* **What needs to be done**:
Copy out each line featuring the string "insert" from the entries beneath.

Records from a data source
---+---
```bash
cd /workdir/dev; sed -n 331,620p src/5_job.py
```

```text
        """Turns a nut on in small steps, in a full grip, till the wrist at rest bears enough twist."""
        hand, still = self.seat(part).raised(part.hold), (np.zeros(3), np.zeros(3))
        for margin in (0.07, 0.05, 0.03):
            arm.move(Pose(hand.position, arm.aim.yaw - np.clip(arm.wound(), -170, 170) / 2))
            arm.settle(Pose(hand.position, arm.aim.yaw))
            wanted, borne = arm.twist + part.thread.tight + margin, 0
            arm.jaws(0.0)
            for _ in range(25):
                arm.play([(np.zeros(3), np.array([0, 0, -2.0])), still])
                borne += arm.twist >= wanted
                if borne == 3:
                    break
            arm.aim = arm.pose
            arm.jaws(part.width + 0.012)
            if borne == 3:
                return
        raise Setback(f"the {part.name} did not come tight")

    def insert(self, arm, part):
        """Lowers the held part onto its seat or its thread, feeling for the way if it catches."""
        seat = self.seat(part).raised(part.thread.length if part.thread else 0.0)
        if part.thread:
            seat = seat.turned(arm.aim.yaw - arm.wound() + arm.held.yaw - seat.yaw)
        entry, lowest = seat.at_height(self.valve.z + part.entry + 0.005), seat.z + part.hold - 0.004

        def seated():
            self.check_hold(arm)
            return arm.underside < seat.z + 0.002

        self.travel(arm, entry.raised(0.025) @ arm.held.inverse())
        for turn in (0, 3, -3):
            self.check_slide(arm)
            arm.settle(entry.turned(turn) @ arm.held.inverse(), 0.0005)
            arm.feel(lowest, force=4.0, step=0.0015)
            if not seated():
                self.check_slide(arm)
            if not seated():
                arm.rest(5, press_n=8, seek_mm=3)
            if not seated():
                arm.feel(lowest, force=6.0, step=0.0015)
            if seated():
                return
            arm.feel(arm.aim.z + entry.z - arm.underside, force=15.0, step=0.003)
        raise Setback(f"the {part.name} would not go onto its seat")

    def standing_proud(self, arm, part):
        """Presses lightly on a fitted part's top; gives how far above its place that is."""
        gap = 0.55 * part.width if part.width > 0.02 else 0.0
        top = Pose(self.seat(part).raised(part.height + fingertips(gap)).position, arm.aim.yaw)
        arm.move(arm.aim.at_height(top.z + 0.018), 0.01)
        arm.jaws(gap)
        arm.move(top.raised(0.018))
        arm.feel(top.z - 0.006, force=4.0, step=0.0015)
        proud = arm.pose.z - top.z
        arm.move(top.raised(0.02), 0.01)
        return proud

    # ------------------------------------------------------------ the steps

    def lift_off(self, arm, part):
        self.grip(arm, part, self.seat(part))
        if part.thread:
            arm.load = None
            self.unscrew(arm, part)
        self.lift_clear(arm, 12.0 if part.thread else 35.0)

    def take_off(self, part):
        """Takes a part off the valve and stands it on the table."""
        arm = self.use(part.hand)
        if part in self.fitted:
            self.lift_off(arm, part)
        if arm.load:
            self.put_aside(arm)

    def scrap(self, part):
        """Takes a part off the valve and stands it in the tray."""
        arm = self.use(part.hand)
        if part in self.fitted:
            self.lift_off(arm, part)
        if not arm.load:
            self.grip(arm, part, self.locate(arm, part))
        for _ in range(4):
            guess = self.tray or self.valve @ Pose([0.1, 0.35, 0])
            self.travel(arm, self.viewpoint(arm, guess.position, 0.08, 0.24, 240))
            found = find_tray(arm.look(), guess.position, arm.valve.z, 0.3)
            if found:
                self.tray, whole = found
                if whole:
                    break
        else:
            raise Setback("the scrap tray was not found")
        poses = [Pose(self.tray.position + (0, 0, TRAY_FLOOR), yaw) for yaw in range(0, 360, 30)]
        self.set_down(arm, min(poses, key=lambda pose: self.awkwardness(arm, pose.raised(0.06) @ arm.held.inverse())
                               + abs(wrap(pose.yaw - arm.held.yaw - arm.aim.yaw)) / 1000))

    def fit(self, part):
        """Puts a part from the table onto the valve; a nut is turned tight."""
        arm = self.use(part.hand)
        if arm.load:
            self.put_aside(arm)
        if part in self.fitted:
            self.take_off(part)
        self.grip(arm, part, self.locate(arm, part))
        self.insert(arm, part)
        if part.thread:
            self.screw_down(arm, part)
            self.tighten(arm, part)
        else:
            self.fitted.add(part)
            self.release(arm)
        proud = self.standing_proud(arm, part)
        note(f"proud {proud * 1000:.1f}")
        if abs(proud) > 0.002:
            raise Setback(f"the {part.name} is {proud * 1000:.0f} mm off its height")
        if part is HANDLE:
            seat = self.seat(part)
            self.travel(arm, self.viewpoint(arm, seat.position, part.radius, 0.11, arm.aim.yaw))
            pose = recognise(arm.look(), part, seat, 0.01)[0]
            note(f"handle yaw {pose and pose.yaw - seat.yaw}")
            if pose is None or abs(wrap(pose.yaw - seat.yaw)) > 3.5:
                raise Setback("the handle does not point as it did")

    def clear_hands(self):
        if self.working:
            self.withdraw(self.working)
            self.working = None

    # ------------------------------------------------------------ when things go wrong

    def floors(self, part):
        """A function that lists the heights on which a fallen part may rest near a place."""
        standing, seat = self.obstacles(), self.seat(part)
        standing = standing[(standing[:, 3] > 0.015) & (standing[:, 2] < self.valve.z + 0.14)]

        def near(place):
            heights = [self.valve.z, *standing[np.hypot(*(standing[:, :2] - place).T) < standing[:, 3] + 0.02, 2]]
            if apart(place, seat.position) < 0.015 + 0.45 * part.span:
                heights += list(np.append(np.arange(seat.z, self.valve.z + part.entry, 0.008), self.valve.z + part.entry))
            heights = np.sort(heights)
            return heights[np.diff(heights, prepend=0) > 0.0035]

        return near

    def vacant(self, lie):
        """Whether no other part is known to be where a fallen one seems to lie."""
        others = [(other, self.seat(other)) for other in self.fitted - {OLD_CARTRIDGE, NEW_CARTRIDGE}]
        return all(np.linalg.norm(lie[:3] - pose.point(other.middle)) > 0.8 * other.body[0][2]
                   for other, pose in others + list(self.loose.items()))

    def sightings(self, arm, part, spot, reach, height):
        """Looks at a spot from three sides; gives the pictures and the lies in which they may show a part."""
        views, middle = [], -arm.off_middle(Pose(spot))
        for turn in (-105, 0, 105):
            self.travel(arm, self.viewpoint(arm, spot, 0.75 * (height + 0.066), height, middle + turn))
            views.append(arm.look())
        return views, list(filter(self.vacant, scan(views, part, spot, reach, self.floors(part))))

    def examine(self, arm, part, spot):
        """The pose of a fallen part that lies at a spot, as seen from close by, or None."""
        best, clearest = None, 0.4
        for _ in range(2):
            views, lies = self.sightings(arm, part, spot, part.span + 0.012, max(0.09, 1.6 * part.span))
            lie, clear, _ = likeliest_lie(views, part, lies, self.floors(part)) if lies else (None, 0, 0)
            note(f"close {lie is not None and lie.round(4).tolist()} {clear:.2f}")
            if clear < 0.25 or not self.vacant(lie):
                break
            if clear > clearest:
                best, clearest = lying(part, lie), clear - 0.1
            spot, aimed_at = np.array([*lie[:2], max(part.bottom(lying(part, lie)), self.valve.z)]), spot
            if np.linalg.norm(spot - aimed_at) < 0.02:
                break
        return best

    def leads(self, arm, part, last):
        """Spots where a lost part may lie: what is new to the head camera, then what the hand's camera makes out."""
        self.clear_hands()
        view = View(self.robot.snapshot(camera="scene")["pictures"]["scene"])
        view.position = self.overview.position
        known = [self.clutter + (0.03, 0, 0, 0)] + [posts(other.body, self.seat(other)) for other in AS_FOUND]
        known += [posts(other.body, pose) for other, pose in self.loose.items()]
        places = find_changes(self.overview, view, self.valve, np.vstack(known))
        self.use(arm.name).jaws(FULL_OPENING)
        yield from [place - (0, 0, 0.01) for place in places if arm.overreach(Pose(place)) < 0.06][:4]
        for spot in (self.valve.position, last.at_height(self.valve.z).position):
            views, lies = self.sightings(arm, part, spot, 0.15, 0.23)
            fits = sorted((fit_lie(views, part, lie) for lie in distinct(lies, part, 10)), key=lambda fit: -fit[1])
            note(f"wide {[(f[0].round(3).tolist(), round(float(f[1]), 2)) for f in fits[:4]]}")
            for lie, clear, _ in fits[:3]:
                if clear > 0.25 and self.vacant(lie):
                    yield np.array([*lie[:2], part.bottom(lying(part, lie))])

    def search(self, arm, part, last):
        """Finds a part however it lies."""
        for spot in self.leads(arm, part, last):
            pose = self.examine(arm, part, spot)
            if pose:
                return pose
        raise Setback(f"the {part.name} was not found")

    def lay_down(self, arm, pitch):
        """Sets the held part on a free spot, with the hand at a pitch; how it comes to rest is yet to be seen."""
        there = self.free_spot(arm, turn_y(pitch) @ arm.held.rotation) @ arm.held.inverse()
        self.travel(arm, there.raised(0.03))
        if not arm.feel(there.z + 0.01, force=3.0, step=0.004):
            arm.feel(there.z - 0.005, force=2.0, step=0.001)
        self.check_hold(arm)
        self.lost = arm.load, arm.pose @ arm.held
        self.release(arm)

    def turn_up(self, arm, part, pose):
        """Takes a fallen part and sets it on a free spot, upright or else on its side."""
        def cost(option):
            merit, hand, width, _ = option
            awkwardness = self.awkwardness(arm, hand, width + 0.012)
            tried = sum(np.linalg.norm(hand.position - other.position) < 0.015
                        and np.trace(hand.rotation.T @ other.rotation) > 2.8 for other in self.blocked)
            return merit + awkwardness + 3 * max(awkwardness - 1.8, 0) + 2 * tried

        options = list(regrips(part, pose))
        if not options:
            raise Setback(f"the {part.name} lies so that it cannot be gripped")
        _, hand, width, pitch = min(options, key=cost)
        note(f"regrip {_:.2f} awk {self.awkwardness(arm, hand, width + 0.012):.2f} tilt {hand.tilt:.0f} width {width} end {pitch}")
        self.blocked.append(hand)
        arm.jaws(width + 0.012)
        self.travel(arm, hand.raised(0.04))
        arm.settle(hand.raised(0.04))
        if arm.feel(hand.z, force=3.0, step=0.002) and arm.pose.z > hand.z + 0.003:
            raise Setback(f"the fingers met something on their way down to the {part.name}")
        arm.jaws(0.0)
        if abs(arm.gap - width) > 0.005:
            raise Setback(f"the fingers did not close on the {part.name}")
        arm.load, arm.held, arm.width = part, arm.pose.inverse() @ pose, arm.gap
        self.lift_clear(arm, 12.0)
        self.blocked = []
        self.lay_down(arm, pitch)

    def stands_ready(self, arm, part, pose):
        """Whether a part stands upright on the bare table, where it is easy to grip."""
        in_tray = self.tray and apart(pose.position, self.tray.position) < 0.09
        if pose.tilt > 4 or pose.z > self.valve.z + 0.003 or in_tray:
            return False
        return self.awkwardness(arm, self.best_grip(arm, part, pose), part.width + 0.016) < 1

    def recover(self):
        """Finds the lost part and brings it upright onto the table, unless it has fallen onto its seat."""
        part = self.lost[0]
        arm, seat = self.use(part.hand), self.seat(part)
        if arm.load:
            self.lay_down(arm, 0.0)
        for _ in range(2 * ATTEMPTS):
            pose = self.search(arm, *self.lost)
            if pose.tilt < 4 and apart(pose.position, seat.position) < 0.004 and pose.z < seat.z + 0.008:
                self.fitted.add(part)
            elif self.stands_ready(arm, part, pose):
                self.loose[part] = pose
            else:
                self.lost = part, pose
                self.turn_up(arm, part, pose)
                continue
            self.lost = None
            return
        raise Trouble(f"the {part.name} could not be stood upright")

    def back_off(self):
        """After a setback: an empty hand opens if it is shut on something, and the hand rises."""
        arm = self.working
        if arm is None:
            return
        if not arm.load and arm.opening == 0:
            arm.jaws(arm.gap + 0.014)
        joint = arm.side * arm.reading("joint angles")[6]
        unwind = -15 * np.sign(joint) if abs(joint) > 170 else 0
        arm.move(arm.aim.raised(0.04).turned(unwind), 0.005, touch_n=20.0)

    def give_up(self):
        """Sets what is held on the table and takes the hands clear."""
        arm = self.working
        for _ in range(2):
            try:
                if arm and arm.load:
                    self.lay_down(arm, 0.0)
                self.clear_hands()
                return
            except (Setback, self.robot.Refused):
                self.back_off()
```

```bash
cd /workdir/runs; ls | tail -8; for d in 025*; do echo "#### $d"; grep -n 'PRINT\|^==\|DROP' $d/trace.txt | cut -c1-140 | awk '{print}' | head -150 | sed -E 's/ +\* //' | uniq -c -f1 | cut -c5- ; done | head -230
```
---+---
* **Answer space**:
    def insert(self, arm, part):
        self.insert(arm, part)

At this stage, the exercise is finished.